Tevens was de volgende persoon aanwezig, deze is echter niet gehoord:
- mevrouw [verpleegkundige].
1.4
De officier van justitie is zoals hij reeds aangaf in zijn verzoek niet op de mondelinge behandeling verschenen en dus ook niet gehoord.

2.Verzoek

2.1
De officier van justitie verzoekt de rechtbank een machtiging tot voortzetting van de crisismaatregel voor betrokkene te verlenen.

3.Standpunten

3.1
Betrokkene verklaart dat zij het liefst naar huis wil. Zij slaapt niet goed in de instelling en de andere patiënten bezorgen haar stress. Verder wordt zij lastig gevallen door anderen zowel binnen de instelling als daarbuiten. Betrokkene is vanochtend fysiek vastgepakt door de hulpverlening van de instelling, waardoor zij last van haar rug heeft. Ook wil betrokkene geen medicatie innemen, omdat zij bijwerkingen ervaart. Gisteren is haar tong verlamd geraakt door de medicatie. Betrokkene geeft aan dat zij bij familie kan verblijven en dat haar vader bereid is haar op te halen.
3.2
De psychiater geeft aan dat betrokkene is opgenomen naar aanleiding van een escalatie in de woonvorm waar zij woonachtig is.
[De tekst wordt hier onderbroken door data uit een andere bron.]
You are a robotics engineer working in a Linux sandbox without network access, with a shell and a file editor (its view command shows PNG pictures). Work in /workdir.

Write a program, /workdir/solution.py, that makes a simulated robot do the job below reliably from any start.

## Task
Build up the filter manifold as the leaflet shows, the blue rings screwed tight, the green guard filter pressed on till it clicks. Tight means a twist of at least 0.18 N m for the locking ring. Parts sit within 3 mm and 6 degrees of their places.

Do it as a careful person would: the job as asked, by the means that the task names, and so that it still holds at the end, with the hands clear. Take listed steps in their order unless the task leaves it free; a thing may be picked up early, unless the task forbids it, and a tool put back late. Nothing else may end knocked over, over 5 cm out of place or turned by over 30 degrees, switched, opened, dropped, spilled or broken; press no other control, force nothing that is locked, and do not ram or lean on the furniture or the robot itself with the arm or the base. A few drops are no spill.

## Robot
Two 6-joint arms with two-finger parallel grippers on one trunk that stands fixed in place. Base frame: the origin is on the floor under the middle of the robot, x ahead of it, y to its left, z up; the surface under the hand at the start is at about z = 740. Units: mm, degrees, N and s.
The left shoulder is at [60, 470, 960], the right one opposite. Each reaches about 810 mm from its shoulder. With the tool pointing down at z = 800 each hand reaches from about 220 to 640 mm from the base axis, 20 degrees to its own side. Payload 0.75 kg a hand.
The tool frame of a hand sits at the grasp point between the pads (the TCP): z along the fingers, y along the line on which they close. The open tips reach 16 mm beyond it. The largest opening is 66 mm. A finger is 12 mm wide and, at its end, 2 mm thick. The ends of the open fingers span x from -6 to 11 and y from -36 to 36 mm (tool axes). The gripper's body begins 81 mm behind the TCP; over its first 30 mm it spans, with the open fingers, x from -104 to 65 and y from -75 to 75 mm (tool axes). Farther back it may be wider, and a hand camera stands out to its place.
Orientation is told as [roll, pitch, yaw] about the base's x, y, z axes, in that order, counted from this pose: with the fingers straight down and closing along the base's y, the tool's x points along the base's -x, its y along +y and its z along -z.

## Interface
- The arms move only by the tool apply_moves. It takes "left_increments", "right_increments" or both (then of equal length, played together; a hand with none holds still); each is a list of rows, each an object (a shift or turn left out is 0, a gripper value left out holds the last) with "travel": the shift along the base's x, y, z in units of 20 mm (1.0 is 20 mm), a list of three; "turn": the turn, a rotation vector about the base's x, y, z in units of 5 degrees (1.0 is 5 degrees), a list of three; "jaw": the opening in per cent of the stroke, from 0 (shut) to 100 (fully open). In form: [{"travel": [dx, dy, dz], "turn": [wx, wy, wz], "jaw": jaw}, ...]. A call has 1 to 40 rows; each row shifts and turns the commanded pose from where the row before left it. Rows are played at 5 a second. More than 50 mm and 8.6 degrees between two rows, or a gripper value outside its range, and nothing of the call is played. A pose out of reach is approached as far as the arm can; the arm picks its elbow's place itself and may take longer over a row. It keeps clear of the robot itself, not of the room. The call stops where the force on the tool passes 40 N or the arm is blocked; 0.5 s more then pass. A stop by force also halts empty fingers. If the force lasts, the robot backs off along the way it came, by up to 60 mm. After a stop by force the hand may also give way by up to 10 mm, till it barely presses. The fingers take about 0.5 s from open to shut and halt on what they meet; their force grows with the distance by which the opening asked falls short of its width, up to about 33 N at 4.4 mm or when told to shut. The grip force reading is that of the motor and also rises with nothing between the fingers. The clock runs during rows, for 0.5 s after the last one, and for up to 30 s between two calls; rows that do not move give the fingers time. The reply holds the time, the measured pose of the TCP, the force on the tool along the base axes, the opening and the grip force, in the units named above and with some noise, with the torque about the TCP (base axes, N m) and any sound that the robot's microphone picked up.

Hij geeft aan dat hij geen acuut psychiatrisch beeld ziet. Betrokkene heeft problematiek gelegen op de grens tussen volwassenen en kinderen. Hierdoor is de huidige afdeling waar zij verblijft niet geschikt. Zo lokt zij interacties uit op de afdeling wat zorgt voor escalaties en onrust. Het verblijf op de afdeling werkt dan ook contraproductief. Daarnaast is er op dit moment geen onmiddellijk dreigend ernstig nadeel. Dit kan anders zijn als zij terugkeert naar de groep maar betrokkene heeft aangegeven ook naar haar ouders te kunnen. Voortzetting van de crisismaatregel wordt gelet op het vorenstaande dan ook niet in het belang van betrokkene geacht.
3.3
De verpleegkundig specialist geeft aan dat betrokkene onrustig is op de afdeling en dat zij reageert op anderen waardoor escalaties ontstaan. Zo roept zij veel op haar kamer en dit zorg voor onrust binnen de afdeling. De bedoeling is dat in overleg met haar naasten afspraken worden gemaakt over wanneer betrokkene kan worden opgehaald en dat tot die tijd betrokkene vrijwillig op de afdeling verblijft.
3.4
De advocaat verzoekt om afwijzing. Er is geen sprake van een psychotisch toestandsbeeld en ook niet van onmiddellijk dreigend ernstig nadeel. Betrokkene wil basketballen en sporten.

4.Beoordeling

4.1
Uit de overgelegde stukken is gebleken dat er ten aanzien van betrokkene sprake was van onmiddellijk dreigend ernstig nadeel, gelegen in levensgevaar, ernstig lichamelijk letsel, maatschappelijke teloorgang en de situatie dat betrokkene met hinderlijk gedrag agressie van anderen oproept. Vermoed wordt dat dit onmiddellijk dreigend ernstig nadeel werd veroorzaakt door gedrag dat voortvloeit uit een psychische stoornis in de vorm van bipolaire-stemmingsstoornissen. De crisissituatie was zo ernstig dat de procedure voor een zorgmachtiging niet kon worden afgewacht. Tijdens de mondelinge behandeling is door de psychiater echter verklaard dat er niet langer sprake is van onmiddellijk dreigend ernstig nadeel, zeker als betrokkene naar haar familie gaat. Tevens is aangevoerd dat een verblijf van betrokkene op de afdeling niet in haar belang is en zelfs contraproductief werkt. Gelet op het vorenstaande ontbreekt dan ook de wettelijke grondslag om de crisismaatregel voort te zetten. Het verzoek zal dan ook worden afgewezen.

5.Beslissing

De rechtbank:
wijst het verzoek af.
Deze beschikking is mondeling gegeven door mr. Jansen, rechter en in het openbaar uitgesproken op 13 februari 2023 in tegenwoordigheid van Can als griffier, en op 17 februari 2023 schriftelijk uitgewerkt en ondertekend.
Tegen deze beschikking staat het rechtsmiddel van cassatie open.